My point is: there should be information about the types of materials and their Hall output.
169.237.215.179 19:50, 20 August 2007 (UTC)
Another advantage of hall devices is that they are devoid of the contact 'bounce' of mechanical switches. Switch bounce can cause confusion in digital circuits. I don't have a reference source on this, however. LorenzoB 17:45, 28 August 2007 (UTC)
But I think this is somehow well-known within the field of electronics. Does this exempt the citation?-- 113.252.82.168 ( talk) 11:59, 17 April 2010 (UTC)
A spark accelerator is an alternative. It is a simple button for uphill climbs, relevant in electric vehicles. — Preceding unsigned comment added by 69.255.42.105 ( talk) 19:57, 4 October 2011 (UTC)
There should be some mention of the use of hall effect sensors for the detection of lid closure in consumer electronics devices. The Nintendo DS & DS Lite for example use the fixed magnet in the right speaker to trigger a hall effect sensor near the Y button. MacBooks use the magnets that hold the lid closed to trigger a sensor near the bottom-left corner of the keyboard. —Preceding unsigned comment added by 128.114.60.119 ( talk) 21:28, 17 December 2007 (UTC)

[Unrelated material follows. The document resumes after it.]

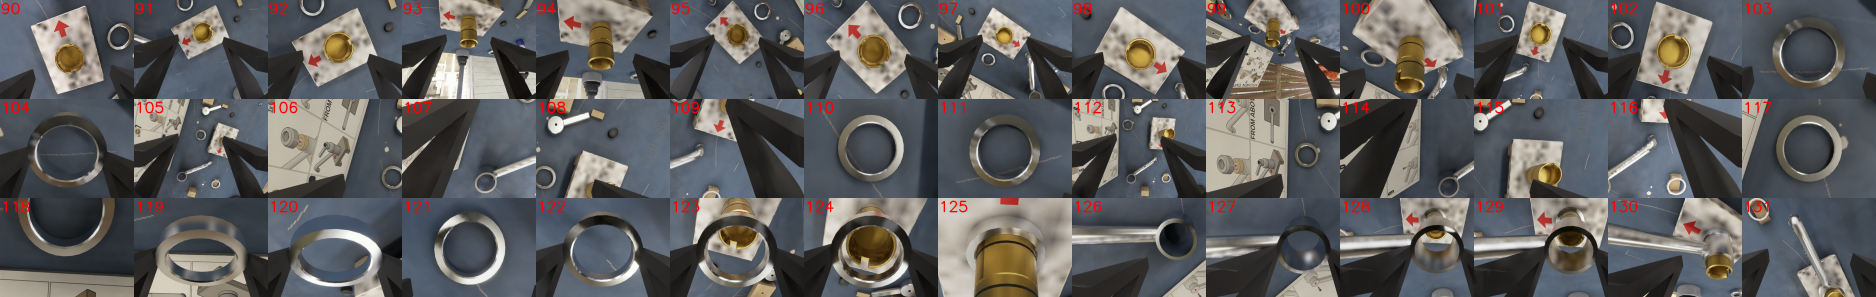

Why do we not list typical values of the Hall coefficient for various materials at room temperature? I've also had difficulty finding them online ... —Preceding unsigned comment added by Newagelink ( talk • contribs) 04:46, 17 March 2008 (UTC)
It is written that hall effect shows why it makes sense to think of charge being carried by holes in semiconductors. How so? —Preceding unsigned comment added by Rainmanthe ( talk • contribs) 15:19, 29 April 2008 (UTC)
The sign of the Hall voltage depends on the sign of the charge carrier. Holes are positive carriers and electrons are negative carriers. So when they get a Hall voltage for a p-type semiconductor (holes) that is opposite in sign from an n-type semiconductor (electrons), that indicates that in the p-type semiconductor the current is carried by holes which are positively charged. Bob K31416 ( talk) 08:13, 6 July 2008 (UTC)
I found this very nice picture about Hall-effect ion engine thruster being test-fired for ESA's SMART-1 mission at ESA: http://www.esa.int/esaHS/ESAO4S0VMOC_exploration_1.html (there is a Back to article button too) Would someone write about it? -- Ernobius ( talk) 06:54, 10 July 2008 (UTC)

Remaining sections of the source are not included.